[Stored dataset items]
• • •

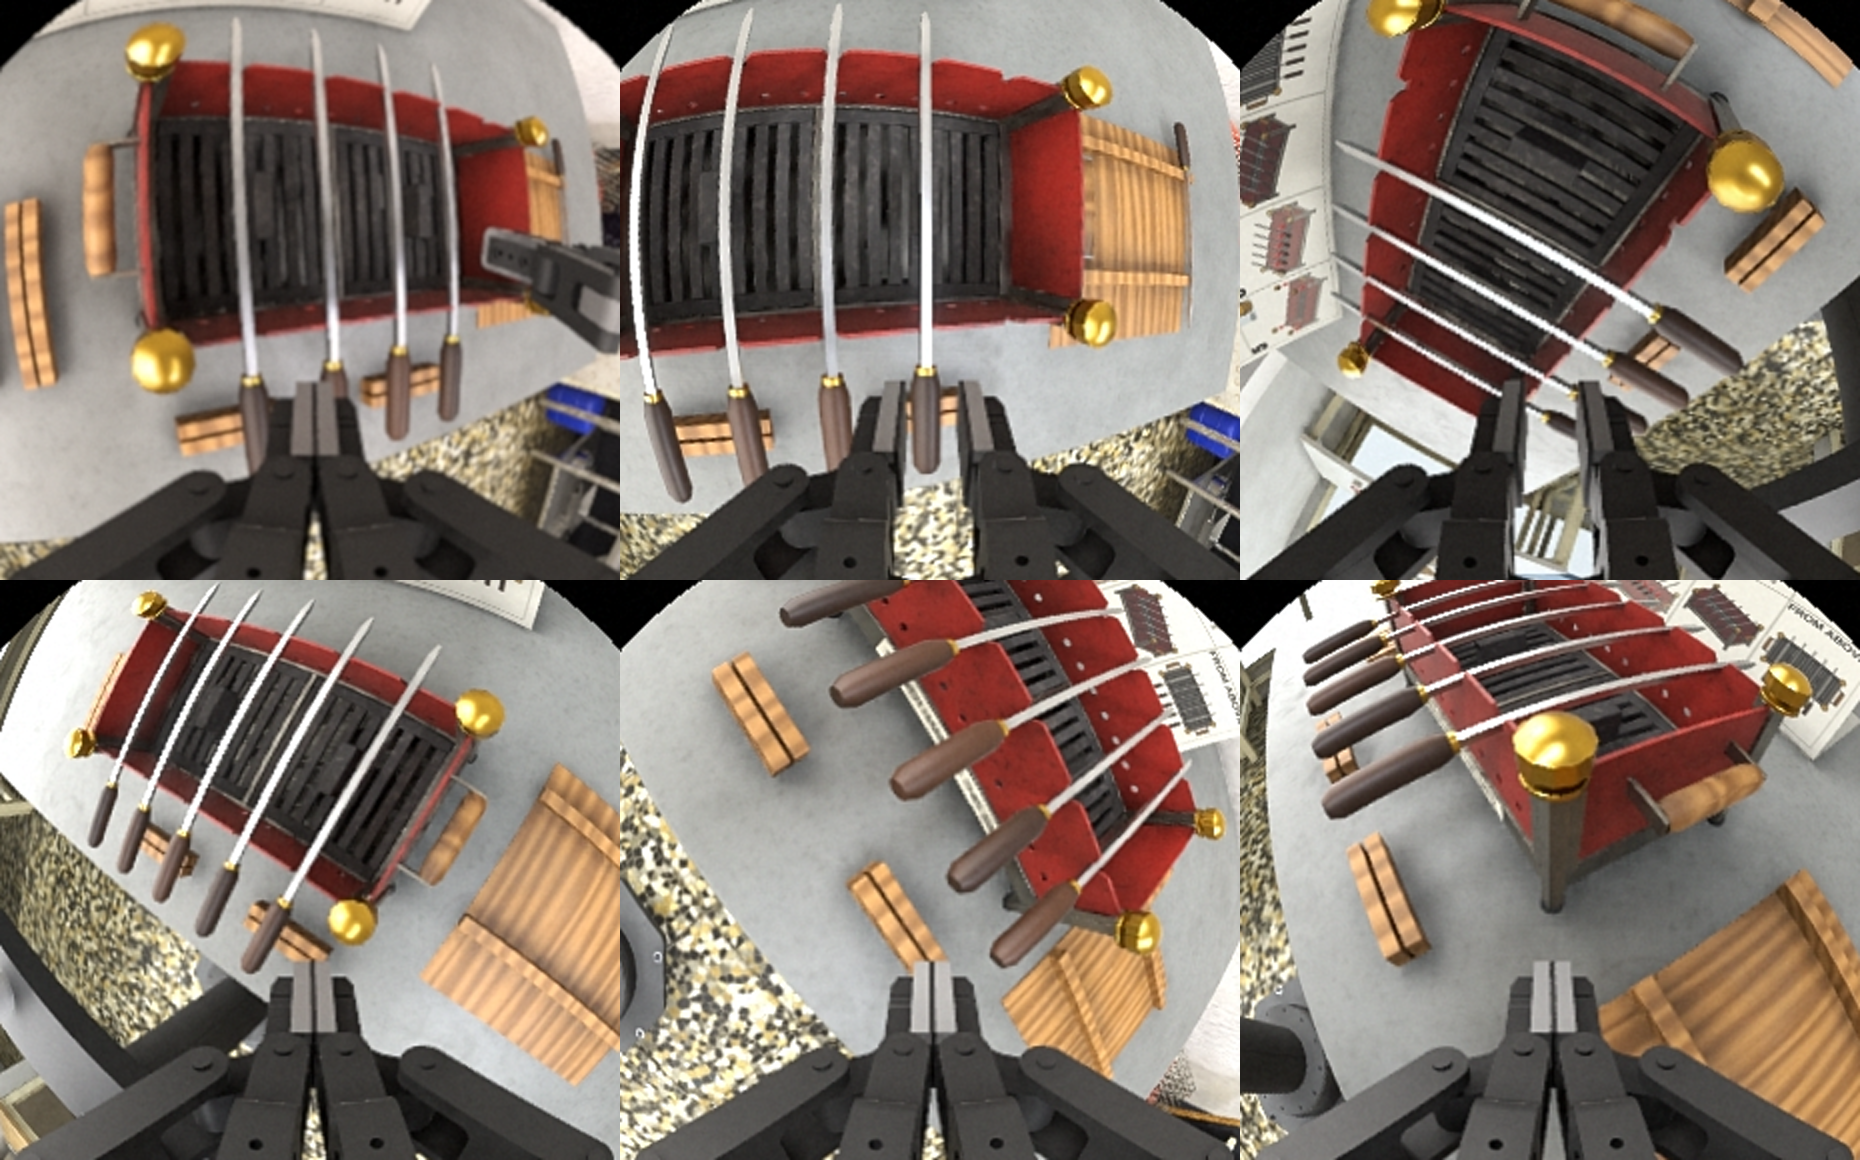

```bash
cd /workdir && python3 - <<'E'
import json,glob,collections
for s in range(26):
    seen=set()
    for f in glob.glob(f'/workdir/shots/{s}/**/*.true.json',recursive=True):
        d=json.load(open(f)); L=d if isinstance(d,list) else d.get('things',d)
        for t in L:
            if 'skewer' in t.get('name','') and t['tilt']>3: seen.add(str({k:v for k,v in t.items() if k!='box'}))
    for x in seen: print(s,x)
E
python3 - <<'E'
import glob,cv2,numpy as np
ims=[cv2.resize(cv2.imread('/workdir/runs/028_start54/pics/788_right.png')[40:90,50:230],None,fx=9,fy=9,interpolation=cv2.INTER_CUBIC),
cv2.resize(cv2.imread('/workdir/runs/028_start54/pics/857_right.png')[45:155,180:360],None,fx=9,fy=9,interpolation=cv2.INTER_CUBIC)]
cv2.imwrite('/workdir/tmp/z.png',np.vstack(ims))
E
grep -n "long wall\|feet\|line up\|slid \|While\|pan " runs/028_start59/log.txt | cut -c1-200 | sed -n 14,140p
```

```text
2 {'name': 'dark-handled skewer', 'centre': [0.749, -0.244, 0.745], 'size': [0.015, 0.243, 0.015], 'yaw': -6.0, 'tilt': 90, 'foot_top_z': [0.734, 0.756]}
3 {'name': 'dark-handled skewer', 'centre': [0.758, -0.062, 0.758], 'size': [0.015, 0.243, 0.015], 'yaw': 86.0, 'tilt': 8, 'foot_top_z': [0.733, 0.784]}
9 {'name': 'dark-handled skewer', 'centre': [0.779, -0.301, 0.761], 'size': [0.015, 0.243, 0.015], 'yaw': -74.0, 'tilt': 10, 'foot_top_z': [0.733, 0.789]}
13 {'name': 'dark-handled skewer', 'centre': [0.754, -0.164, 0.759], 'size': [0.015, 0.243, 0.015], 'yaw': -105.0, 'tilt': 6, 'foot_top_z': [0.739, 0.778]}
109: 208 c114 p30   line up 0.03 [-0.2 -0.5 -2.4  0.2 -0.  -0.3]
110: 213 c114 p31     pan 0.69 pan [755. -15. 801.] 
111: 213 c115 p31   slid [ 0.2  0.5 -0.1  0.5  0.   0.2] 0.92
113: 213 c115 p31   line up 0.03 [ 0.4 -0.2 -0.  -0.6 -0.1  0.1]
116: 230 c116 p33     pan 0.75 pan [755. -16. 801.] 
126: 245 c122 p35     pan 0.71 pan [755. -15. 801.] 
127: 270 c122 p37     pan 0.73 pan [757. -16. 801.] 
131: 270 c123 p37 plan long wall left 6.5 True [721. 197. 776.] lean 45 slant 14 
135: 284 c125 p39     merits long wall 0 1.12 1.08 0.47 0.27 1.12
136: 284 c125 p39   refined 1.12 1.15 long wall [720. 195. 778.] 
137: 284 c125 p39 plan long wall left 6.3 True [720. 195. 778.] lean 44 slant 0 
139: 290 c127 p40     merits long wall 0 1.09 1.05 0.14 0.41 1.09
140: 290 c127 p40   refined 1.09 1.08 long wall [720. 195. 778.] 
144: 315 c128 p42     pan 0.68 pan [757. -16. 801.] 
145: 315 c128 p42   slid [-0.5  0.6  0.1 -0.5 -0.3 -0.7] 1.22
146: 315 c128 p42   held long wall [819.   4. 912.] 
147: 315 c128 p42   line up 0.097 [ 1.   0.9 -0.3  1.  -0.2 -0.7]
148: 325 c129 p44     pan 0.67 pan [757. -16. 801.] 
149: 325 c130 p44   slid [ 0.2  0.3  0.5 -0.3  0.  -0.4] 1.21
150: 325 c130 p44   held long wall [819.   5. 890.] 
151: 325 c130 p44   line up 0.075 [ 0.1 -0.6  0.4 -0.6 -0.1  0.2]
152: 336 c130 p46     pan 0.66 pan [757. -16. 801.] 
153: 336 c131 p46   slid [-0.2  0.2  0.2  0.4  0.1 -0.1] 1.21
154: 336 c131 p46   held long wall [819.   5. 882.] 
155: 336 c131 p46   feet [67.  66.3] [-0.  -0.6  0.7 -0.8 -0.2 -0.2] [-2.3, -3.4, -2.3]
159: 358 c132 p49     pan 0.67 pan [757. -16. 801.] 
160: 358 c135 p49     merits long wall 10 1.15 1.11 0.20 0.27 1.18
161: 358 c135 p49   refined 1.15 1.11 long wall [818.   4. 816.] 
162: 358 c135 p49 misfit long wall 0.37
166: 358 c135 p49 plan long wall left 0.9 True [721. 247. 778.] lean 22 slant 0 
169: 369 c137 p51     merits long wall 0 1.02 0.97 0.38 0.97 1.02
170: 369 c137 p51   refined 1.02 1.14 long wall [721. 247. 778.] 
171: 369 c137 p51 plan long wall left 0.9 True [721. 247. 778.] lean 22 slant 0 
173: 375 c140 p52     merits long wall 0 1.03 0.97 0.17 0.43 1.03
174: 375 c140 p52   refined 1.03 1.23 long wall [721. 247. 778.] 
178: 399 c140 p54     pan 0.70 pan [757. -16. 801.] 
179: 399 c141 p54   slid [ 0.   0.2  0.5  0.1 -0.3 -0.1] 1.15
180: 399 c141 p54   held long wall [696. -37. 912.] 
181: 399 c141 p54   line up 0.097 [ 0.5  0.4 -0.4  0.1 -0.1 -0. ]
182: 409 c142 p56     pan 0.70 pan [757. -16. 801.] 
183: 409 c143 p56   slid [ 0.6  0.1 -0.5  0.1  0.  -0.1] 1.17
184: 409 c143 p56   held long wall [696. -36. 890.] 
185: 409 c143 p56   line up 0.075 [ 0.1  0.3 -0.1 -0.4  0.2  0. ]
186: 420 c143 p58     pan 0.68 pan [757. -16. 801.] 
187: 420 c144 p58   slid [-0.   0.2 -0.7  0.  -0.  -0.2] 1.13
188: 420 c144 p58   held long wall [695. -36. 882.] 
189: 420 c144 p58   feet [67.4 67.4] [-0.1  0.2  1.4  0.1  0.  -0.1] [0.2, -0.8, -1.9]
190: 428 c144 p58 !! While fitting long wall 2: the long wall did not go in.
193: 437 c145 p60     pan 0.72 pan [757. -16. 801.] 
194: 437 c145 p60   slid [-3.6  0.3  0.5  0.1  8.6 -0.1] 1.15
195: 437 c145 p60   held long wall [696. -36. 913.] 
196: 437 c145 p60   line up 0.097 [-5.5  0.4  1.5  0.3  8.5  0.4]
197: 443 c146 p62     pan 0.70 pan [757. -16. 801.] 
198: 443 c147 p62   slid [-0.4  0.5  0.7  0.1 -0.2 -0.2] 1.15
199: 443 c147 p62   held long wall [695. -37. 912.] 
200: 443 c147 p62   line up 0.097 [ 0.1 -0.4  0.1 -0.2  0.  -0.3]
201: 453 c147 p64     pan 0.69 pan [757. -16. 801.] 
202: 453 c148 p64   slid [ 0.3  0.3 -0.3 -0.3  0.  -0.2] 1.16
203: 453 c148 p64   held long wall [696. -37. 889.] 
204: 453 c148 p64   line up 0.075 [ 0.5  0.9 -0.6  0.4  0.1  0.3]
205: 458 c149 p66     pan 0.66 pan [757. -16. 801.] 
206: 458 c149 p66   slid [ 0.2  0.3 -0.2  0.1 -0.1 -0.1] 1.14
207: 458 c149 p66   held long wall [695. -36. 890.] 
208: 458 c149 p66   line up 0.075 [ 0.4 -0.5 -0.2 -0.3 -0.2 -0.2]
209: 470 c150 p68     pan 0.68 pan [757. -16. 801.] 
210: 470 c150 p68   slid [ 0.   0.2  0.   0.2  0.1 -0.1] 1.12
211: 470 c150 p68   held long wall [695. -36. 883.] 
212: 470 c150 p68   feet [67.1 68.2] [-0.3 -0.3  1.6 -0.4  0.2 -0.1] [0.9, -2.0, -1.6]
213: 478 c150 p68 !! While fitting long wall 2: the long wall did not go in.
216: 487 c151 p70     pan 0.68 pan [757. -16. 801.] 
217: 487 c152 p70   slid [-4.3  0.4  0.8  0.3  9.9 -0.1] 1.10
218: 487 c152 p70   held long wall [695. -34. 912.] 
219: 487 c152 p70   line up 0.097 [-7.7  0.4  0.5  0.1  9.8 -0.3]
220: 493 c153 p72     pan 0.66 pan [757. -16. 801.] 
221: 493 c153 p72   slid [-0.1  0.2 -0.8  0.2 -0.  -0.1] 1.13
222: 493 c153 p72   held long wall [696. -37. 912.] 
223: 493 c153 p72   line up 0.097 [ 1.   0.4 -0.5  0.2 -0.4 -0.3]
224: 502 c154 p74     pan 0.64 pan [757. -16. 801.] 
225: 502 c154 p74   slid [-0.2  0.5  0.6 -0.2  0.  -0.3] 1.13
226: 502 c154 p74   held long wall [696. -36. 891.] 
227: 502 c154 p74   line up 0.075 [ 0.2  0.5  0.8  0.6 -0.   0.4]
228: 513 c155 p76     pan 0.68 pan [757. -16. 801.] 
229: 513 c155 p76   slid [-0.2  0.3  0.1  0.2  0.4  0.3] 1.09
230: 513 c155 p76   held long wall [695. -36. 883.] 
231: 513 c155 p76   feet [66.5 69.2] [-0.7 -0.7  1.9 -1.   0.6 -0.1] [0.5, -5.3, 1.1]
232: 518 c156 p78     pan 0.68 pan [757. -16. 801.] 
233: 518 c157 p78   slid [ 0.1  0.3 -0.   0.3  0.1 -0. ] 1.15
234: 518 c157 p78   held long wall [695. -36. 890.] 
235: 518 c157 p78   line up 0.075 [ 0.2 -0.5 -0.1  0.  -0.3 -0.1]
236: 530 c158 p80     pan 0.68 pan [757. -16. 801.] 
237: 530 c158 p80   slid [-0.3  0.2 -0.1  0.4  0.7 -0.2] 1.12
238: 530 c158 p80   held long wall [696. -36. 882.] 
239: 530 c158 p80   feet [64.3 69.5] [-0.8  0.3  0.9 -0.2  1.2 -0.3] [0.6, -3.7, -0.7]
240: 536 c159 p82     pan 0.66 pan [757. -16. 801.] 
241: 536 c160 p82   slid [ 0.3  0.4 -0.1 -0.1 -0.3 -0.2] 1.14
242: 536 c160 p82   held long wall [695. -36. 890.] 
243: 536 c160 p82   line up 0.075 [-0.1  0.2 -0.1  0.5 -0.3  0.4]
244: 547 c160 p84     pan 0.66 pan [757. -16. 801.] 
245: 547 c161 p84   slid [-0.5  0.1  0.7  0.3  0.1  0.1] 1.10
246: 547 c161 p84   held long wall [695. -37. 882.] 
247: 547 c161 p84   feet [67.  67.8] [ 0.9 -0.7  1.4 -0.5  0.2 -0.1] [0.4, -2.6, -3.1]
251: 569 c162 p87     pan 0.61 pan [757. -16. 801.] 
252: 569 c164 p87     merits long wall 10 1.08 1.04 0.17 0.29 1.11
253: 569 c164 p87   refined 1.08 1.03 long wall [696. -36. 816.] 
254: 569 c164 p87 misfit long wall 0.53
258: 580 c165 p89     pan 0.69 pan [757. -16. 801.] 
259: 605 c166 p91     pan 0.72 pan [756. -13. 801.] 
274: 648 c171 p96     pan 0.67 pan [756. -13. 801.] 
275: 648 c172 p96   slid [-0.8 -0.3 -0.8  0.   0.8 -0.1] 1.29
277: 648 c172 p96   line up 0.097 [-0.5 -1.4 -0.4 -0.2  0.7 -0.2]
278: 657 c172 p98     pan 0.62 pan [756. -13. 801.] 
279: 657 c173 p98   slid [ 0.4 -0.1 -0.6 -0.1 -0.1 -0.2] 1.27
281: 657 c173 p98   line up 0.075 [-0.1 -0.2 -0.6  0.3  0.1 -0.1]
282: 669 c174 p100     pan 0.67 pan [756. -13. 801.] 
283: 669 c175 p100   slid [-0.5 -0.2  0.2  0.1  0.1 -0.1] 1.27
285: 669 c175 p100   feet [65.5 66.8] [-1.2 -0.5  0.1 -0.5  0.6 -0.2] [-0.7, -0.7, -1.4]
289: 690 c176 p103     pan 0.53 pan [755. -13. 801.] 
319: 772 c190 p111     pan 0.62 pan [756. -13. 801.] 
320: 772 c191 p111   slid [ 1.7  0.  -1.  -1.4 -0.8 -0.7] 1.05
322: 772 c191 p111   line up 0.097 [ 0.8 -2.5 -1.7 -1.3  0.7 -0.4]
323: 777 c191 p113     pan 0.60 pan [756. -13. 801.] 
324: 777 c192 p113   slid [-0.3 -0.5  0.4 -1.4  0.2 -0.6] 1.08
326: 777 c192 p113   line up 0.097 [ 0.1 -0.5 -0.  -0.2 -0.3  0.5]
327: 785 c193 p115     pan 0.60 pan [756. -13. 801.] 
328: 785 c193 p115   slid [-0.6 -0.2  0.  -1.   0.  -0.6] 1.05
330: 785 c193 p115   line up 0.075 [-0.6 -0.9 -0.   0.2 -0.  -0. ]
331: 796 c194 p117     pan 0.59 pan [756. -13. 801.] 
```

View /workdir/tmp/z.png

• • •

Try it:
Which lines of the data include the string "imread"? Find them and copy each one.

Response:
ims=[cv2.resize(cv2.imread('/workdir/runs/028_start54/pics/788_right.png')[40:90,50:230],None,fx=9,fy=9,interpolation=cv2.INTER_CUBIC),
cv2.resize(cv2.imread('/workdir/runs/028_start54/pics/857_right.png')[45:155,180:360],None,fx=9,fy=9,interpolation=cv2.INTER_CUBIC)]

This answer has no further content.